Identification of differentially expressed genes potentially associated with apple (Malus x domestica) superficial scald development

Authors: Zhu, Yanmin; VARANASI, VIJAYA - WASH STATE UNIVERSITY; ZHENG, PING - WASH STATE UNIVERSITY; Curry, Eric; Mattheis, James

Submitted to: Acta Horticulturae
Publication Type: Peer Reviewed Journal
Publication Acceptance Date: 5/22/2011
Publication Date: 4/8/2012
Citation: Zhu, Y., Varanasi, V., Zheng, P., Curry, E.A., Mattheis, J.P. 2012. Identification of differentially expressed genes potentially associated with apple (Malus x domestica) superficial scald development. Acta Horticulturae. doi: 10.17660/ActaHortic.2012.945.60.

Interpretive Summary: Apple superficial scald (scald) is a recurring postharvest physiological disorder with significant economic impact. Although it has long been hypothesized that oxidative imbalance due to the cold stress during storage is the potential cause, yet there is limited evidences, particularly at molecular level. Elucidating the molecular mechanisms of apple scald development is essential for scald prediction and prevention. In this study, a genomics approach of suppressive subtraction hybridization (SSH) was applied to identify the differentially expressed genes which are potentially involved in the symptom development.

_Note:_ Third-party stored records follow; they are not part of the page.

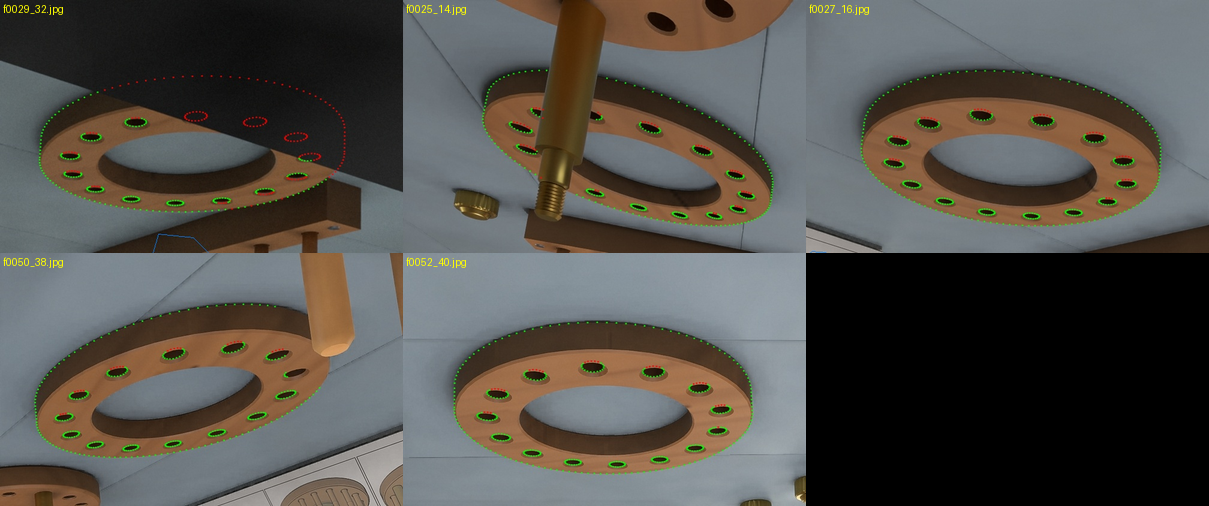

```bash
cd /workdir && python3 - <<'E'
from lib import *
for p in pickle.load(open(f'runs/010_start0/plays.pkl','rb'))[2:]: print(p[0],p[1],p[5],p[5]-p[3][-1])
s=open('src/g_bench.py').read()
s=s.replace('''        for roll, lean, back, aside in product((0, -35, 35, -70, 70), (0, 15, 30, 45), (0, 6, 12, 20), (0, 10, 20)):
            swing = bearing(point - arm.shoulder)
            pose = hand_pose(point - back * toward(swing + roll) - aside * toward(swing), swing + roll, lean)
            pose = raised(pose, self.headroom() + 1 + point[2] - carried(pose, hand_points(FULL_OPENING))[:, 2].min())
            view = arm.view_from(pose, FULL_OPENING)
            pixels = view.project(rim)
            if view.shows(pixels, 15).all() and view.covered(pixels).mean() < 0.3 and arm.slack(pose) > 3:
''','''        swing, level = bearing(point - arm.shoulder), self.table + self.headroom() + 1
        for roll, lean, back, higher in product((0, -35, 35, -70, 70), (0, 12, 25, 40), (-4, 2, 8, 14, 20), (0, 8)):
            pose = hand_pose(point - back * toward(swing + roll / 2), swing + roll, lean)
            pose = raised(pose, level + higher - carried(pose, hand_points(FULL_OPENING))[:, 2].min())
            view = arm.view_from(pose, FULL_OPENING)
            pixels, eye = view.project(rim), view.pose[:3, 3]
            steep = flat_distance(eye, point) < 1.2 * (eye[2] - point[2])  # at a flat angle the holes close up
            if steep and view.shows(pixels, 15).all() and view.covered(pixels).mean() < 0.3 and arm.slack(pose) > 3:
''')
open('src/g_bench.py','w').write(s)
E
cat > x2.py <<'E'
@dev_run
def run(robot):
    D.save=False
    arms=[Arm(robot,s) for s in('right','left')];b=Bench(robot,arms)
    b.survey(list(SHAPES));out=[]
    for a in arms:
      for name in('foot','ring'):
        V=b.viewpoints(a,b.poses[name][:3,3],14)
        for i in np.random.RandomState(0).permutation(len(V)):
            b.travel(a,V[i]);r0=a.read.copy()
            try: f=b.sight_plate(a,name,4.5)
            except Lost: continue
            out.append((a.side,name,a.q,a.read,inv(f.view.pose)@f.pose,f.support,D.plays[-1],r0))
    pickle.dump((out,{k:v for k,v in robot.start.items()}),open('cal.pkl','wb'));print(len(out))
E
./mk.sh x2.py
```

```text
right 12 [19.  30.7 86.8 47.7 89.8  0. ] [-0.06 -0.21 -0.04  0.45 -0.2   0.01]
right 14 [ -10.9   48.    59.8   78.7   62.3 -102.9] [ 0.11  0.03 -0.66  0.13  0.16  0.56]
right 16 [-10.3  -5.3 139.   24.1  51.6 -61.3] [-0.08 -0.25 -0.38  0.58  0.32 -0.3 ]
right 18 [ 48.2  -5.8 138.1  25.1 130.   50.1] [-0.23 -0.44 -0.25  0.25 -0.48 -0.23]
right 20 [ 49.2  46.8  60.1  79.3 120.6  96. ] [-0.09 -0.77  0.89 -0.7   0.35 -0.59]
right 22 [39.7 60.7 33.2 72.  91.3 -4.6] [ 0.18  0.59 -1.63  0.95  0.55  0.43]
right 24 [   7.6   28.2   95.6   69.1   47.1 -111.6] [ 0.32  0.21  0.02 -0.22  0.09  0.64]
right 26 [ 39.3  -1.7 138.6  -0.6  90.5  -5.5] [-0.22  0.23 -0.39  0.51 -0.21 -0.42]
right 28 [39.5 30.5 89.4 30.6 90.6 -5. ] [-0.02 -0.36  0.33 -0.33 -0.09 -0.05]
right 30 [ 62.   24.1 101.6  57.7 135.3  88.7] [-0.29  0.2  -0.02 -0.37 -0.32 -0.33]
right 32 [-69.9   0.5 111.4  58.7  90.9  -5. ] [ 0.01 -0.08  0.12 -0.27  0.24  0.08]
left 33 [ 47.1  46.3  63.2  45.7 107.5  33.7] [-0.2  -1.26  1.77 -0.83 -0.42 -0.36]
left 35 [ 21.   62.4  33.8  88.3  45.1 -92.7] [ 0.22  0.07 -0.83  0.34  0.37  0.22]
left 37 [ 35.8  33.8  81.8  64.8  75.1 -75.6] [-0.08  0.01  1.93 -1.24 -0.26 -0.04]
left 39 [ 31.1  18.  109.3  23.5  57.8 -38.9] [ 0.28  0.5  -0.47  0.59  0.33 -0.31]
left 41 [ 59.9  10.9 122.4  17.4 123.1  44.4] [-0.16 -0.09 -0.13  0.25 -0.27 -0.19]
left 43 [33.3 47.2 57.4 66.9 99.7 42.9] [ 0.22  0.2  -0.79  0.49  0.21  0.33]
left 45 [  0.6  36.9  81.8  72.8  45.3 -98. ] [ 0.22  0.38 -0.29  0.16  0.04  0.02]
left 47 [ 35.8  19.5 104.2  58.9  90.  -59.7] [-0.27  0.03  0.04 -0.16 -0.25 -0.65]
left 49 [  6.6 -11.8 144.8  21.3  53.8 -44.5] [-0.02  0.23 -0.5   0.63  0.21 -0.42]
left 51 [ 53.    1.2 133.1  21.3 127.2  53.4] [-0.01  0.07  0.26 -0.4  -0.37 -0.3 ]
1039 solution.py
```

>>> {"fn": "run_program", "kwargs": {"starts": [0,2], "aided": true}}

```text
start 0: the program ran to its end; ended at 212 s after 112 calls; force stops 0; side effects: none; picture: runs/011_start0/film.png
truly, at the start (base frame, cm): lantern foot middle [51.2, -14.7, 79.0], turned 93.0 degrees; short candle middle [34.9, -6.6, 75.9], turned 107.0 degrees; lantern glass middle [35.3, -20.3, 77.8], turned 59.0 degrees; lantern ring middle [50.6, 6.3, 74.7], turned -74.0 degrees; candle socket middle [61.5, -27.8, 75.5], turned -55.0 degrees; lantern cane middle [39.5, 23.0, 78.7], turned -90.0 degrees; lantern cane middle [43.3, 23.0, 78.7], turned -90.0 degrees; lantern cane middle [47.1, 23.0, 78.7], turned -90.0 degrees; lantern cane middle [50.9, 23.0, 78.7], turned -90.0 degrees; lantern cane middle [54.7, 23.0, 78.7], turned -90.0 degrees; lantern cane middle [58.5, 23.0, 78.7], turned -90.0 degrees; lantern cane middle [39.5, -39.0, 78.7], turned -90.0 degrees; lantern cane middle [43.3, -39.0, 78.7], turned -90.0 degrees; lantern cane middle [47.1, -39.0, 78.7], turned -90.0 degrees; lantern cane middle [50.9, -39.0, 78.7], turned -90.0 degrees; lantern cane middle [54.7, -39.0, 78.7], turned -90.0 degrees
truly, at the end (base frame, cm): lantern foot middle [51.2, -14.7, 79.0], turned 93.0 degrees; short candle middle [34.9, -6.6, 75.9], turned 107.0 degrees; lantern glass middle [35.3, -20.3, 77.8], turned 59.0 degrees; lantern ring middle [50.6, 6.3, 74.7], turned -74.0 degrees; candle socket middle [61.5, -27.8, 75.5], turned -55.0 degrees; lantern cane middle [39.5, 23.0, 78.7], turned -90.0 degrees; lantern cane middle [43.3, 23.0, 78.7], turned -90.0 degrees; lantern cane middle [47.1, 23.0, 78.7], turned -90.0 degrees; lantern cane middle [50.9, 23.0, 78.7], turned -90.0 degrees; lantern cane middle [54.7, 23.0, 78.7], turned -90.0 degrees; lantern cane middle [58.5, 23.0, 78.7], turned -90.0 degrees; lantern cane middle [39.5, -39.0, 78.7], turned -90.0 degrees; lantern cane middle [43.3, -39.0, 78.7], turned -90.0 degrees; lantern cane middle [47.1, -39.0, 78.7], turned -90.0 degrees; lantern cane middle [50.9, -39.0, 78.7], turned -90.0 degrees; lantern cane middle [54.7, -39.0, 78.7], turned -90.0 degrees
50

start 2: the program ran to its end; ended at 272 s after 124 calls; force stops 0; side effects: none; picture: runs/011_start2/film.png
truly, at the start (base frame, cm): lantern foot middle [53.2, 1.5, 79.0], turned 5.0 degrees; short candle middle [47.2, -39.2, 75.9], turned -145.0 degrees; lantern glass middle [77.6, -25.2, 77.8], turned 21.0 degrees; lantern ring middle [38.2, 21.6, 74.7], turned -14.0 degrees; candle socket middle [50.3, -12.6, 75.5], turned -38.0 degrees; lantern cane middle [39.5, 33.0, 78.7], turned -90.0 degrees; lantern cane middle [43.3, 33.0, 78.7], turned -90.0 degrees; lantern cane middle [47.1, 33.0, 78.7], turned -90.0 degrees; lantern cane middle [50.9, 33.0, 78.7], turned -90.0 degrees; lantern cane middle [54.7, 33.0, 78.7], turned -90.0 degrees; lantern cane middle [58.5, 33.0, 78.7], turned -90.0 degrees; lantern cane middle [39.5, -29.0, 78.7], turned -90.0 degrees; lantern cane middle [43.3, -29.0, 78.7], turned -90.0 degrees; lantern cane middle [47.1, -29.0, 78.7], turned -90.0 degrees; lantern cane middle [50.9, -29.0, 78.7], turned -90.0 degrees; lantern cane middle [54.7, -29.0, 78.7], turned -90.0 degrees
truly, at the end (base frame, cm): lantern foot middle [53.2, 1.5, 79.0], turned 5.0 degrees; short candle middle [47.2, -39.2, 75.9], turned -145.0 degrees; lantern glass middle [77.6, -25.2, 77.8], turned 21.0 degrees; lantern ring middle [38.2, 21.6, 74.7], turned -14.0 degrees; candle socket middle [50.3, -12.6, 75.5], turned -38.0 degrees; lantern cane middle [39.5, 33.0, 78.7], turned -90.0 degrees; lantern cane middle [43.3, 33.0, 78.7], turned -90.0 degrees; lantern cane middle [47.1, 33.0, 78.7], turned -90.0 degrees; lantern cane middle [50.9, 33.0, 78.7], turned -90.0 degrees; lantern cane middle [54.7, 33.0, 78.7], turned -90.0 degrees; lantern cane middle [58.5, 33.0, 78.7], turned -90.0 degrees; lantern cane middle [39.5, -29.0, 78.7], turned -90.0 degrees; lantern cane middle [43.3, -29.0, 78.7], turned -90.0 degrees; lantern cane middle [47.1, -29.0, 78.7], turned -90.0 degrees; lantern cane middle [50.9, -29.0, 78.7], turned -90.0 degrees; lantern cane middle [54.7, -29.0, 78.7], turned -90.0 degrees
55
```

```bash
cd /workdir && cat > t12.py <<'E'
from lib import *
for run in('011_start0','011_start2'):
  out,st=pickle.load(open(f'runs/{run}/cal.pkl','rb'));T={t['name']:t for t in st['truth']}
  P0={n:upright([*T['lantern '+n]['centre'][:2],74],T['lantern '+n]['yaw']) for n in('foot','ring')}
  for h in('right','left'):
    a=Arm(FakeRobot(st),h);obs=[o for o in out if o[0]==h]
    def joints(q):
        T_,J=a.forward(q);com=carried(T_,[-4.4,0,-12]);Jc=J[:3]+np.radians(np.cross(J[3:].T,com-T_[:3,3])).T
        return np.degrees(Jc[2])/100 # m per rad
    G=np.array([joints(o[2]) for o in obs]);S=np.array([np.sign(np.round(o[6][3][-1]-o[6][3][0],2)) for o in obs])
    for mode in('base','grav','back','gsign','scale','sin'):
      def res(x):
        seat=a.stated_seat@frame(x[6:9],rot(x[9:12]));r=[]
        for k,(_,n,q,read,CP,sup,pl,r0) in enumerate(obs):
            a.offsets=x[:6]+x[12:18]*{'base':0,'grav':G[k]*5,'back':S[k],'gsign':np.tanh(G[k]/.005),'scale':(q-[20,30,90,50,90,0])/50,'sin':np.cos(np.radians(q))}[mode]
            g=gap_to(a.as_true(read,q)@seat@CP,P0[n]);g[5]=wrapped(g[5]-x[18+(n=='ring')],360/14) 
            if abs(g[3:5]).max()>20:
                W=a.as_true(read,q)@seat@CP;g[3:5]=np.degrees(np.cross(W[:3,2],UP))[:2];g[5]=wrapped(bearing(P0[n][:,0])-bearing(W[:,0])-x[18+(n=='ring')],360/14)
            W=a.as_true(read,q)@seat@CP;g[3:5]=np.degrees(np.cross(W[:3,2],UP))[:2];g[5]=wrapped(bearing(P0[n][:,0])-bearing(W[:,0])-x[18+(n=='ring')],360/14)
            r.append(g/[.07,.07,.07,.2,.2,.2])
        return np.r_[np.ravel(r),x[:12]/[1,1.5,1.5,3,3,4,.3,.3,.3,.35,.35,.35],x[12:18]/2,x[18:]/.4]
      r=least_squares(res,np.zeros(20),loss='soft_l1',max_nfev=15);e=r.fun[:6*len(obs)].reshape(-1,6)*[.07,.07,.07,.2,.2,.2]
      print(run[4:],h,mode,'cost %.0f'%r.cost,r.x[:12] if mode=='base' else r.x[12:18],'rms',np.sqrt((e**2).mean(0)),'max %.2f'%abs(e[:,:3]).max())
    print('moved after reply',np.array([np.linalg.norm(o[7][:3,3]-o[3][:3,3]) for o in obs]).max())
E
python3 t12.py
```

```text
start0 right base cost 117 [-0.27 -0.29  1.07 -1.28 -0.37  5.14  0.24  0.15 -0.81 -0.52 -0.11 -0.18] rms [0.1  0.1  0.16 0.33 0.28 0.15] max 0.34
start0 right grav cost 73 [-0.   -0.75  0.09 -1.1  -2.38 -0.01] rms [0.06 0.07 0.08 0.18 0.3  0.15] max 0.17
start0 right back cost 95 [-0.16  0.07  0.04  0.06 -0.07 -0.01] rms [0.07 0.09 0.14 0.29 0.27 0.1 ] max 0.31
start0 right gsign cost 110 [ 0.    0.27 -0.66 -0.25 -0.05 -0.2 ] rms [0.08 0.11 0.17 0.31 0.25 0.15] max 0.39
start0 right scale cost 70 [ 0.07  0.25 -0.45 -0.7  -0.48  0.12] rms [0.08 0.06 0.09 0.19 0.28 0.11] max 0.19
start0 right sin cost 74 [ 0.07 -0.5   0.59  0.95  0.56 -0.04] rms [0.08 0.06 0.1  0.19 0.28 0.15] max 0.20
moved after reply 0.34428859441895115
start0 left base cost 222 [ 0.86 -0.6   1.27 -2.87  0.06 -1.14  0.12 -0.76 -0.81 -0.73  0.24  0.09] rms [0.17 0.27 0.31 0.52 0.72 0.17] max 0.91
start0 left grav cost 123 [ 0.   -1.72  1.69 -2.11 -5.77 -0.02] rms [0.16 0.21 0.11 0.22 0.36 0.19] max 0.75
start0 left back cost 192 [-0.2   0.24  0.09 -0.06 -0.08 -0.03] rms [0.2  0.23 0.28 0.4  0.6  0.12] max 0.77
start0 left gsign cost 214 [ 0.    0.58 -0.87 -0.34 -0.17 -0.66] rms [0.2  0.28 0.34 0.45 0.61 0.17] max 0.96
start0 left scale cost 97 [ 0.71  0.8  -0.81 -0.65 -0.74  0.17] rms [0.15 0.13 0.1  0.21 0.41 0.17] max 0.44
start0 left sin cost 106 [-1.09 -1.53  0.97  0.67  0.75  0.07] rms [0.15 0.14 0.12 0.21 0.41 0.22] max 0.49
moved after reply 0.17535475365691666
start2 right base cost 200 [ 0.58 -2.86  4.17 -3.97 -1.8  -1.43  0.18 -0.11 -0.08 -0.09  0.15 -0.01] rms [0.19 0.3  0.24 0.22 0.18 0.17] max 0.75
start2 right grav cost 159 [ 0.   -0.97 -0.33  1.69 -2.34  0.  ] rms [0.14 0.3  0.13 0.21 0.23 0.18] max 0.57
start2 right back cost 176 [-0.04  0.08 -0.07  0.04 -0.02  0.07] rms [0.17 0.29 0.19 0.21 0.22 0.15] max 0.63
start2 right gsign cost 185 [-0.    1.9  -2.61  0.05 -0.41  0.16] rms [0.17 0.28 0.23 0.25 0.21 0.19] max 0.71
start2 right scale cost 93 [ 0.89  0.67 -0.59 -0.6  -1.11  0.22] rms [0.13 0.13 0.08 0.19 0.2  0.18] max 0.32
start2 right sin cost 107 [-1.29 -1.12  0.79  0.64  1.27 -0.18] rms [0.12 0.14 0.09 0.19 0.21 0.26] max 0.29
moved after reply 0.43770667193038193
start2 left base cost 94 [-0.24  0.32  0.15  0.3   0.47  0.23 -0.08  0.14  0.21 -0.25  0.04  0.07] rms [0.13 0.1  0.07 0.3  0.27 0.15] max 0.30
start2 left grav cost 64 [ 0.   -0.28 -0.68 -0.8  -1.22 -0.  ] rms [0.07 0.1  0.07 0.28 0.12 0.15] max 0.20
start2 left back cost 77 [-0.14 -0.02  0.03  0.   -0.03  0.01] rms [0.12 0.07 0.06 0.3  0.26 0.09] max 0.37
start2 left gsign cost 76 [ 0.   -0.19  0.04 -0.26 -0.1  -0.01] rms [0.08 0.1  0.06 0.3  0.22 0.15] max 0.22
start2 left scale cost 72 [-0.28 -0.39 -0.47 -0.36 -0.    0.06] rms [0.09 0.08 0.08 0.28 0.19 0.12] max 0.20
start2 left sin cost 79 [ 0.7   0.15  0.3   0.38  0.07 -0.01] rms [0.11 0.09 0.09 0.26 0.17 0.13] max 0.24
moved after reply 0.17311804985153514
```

Consistent with long-standing hypothesis that development of apple scald is associated with an imbalance in oxidative metabolism, several groups of apple genes encoding proteins functioning in oxidative metabolism, including lipoxygenase, oxidoreductase, and polyphenol oxidase were identified as up-regulated genes in tissue with initial symptoms after storage and during scald symptom development. Further functional analysis will further elucidate their specific roles in apple scald development.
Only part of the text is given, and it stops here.